Thursday, December 19, 2013

scanner handles

The scanner needed some handles to allow Nathaniel to use it in a vertical orientation so I took some aluminum rod and turned a slight taper on the end so I could press fit a short section (1") of solid stock in the ends of a piece of aluminum tube. Then I cut off the excess on the bandsaw, chucked the pieces in the lathe, faced them, center-drilled, drilled, and then threaded 1/4-20. I figured it might be nice to allow water into the handles since he may need to worry about buoyancy with this whole scanner rig and there may be the need for weighting it. I thought the holes might also aid in the grip of the handle. I cut some handle brackets from some excess aluminum from when I made the sides of the box. These were just laid out with a sharpie and then cut and shaped by hand on the belt grinder. I sometimes forget how immediate and freeing it can be to fabricate without the aid of CAD or CAM. I find that CAD and CAM sometime interrupts the flow of making and the ability to  respond to the moment. I feel like the last three days have seen a flurry of activity and a lot of this has to do with the right flow between sketching, making chipboard models, making a test piece, doing a little CAD, and then cranking out some parts using CAM and CNC machining. It's hard to explain, but it feels good. I always tell my students that lots of models are essential and these have to be made to before you can make the jump to the virtual world.

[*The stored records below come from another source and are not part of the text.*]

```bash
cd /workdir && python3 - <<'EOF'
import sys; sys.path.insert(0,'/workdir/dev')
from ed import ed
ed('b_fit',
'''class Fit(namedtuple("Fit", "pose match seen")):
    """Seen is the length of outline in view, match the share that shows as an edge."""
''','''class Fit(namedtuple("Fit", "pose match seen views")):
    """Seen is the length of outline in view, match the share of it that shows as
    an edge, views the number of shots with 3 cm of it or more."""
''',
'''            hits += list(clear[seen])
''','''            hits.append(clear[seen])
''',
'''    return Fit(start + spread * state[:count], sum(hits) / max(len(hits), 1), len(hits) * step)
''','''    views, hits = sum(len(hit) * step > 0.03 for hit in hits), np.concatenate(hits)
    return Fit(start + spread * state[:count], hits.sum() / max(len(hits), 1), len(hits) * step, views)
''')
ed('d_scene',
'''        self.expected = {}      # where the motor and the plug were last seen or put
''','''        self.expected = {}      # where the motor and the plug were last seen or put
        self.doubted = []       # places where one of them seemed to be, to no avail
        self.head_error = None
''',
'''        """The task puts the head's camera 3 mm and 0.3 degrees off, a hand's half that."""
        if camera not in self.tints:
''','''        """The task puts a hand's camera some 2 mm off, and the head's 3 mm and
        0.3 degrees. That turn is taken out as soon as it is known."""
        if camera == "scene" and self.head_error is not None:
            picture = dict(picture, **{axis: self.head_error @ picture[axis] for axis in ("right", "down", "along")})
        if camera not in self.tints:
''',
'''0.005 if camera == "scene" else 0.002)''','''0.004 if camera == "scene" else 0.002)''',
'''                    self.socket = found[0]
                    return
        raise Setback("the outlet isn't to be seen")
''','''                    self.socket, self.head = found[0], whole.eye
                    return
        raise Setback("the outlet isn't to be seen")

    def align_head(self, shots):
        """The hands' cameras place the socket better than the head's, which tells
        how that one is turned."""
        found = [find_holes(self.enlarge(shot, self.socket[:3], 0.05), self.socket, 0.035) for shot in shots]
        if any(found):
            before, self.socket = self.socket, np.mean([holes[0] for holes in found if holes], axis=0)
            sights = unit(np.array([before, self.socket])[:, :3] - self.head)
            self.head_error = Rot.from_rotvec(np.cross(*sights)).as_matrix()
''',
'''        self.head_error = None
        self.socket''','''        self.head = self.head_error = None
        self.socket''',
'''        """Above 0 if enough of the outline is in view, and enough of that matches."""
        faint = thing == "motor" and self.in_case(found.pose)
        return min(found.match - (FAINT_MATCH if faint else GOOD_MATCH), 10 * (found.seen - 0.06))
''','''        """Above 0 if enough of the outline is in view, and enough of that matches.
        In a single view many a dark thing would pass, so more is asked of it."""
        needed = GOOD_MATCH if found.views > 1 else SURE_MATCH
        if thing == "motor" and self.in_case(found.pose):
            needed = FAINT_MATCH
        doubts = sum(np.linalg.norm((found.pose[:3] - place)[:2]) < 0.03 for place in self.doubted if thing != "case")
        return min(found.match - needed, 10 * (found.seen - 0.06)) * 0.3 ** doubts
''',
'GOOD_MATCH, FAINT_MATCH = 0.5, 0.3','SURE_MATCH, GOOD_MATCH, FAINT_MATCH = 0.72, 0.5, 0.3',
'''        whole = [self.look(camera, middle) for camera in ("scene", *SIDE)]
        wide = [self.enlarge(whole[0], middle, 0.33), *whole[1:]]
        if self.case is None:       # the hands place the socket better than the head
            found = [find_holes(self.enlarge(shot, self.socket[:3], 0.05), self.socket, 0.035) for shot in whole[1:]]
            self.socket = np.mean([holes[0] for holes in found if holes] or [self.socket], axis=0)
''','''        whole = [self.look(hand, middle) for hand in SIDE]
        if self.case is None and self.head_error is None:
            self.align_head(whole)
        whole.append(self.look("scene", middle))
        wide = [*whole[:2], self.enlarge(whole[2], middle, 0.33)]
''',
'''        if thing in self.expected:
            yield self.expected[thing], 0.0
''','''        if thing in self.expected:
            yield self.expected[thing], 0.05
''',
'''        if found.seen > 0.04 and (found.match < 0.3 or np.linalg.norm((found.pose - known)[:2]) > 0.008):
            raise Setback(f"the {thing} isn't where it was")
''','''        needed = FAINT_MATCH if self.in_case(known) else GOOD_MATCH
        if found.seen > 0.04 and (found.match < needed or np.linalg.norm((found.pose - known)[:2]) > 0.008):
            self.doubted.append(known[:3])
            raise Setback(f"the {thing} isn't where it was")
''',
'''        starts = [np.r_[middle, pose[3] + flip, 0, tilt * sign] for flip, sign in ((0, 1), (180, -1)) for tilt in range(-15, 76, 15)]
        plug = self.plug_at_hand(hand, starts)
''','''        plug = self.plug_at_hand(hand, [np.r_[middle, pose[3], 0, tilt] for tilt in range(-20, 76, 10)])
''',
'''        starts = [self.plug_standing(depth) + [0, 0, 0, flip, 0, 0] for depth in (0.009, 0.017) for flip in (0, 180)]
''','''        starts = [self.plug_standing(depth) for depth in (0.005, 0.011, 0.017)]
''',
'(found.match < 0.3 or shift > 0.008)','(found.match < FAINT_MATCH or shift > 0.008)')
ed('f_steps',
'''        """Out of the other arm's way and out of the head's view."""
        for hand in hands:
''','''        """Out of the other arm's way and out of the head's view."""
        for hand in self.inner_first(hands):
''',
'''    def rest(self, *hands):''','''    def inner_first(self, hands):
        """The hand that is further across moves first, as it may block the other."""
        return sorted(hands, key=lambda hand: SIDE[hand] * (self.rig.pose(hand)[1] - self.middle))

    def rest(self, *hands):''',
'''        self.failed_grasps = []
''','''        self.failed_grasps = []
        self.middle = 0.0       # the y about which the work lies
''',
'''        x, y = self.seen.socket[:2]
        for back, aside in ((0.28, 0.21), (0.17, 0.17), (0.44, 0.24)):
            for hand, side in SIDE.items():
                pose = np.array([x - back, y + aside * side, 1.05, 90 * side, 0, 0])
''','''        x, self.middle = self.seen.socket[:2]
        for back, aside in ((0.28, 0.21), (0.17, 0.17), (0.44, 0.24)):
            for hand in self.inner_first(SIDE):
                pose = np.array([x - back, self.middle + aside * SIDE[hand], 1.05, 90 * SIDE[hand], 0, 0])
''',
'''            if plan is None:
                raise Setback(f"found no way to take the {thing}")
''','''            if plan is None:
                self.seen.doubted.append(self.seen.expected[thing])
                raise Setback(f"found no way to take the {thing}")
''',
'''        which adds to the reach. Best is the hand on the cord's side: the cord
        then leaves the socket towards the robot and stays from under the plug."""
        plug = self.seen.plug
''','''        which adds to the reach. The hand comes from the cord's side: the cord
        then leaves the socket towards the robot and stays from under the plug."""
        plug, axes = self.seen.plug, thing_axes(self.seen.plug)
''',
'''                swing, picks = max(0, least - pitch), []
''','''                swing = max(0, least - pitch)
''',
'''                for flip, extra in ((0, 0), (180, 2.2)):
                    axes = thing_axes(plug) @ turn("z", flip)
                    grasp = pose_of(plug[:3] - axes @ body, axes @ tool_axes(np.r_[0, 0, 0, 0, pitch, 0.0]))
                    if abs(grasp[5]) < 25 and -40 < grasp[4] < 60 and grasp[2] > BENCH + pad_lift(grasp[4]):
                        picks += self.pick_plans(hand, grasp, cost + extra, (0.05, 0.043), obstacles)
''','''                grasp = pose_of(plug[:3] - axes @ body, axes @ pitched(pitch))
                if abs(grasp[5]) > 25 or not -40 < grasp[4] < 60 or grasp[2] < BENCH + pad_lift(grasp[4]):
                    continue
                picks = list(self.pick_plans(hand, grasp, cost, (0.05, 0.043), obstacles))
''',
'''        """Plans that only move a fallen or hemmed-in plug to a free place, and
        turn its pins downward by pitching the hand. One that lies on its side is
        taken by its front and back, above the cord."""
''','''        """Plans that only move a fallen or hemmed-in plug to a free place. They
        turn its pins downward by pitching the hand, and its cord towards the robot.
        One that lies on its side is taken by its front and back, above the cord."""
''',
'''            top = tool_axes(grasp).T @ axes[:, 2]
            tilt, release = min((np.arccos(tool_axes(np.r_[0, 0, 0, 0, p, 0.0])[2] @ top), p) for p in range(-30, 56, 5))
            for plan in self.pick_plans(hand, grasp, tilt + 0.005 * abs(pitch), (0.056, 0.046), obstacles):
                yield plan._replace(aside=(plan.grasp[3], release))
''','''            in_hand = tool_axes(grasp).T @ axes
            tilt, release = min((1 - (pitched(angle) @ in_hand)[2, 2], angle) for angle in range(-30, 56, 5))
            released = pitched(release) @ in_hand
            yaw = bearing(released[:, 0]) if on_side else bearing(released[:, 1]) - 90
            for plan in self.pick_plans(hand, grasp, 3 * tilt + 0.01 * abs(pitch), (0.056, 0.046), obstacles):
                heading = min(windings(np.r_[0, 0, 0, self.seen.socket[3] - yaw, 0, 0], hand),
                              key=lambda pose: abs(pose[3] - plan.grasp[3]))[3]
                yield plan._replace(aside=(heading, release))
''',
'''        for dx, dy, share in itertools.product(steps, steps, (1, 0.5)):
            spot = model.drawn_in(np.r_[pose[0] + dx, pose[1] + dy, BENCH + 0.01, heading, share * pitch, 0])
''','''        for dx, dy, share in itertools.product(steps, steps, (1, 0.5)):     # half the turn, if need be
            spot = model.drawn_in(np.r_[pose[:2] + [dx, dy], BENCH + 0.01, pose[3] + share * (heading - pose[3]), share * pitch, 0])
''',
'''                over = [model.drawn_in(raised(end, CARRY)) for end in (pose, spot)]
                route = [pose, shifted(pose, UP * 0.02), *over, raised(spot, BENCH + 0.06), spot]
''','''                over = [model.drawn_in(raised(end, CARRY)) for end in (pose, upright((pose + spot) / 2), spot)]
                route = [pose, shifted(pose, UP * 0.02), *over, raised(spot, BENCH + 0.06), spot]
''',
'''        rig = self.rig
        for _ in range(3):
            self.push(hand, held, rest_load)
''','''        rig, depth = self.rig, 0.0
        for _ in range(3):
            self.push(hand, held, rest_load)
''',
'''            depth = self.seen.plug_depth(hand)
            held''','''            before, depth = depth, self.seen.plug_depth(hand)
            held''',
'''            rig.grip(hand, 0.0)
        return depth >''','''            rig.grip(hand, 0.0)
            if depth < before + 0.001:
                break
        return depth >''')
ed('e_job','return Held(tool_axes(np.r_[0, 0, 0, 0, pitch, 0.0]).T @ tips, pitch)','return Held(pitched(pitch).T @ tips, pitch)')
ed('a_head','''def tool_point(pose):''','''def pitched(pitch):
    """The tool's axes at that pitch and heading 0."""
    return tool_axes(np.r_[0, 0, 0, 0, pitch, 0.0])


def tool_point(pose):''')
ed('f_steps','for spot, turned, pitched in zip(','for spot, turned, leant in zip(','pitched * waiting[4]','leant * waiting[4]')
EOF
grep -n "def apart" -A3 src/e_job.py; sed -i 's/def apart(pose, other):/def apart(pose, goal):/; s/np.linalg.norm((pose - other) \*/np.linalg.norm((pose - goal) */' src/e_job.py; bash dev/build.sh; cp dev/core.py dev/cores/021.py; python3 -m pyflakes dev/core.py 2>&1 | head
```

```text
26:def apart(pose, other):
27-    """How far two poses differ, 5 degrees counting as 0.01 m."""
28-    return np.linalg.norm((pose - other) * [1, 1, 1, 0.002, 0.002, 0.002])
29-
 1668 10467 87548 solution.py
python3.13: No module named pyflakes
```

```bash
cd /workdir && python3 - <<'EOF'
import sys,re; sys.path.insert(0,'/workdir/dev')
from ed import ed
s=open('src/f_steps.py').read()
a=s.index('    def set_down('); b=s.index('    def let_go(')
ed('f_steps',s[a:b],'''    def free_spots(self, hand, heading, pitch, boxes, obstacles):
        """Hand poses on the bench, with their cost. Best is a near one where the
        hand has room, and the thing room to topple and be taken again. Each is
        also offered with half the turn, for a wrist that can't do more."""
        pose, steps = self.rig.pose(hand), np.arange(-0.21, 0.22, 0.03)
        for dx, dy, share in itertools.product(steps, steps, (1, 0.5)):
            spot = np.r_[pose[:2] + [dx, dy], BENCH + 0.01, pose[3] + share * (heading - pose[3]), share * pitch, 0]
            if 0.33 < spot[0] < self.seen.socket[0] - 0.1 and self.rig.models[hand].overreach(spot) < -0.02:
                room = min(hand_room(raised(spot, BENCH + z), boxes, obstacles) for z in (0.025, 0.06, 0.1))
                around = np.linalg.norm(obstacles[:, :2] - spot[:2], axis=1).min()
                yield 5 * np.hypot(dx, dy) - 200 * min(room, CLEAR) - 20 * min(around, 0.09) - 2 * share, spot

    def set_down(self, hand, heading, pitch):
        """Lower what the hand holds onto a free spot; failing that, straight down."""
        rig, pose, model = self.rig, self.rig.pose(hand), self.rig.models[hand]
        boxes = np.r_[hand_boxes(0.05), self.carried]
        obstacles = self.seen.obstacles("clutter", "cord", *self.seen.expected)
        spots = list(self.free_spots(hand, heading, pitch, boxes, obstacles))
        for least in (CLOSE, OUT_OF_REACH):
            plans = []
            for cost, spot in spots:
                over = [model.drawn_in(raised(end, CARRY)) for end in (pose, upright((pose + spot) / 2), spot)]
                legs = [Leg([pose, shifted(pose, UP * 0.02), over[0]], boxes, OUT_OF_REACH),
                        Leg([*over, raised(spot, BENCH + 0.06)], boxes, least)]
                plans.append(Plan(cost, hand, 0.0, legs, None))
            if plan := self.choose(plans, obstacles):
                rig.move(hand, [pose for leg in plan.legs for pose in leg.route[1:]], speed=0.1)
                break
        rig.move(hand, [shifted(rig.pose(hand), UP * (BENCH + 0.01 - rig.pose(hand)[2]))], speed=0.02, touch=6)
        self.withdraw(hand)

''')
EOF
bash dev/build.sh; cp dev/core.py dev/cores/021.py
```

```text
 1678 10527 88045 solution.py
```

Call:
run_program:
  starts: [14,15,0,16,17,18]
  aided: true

They never buy into it (even though they're made to do it), but I always hope they'll find their way to it on their own when they're older and wiser. I think it's easier to start building when you have a decent roadmap. You can aways get off the main road from time to time to visit "the worlds largest ball of twine" or the "worlds multi-story log cabin", but it's always good to know what the ultimate destination is. Live and learn...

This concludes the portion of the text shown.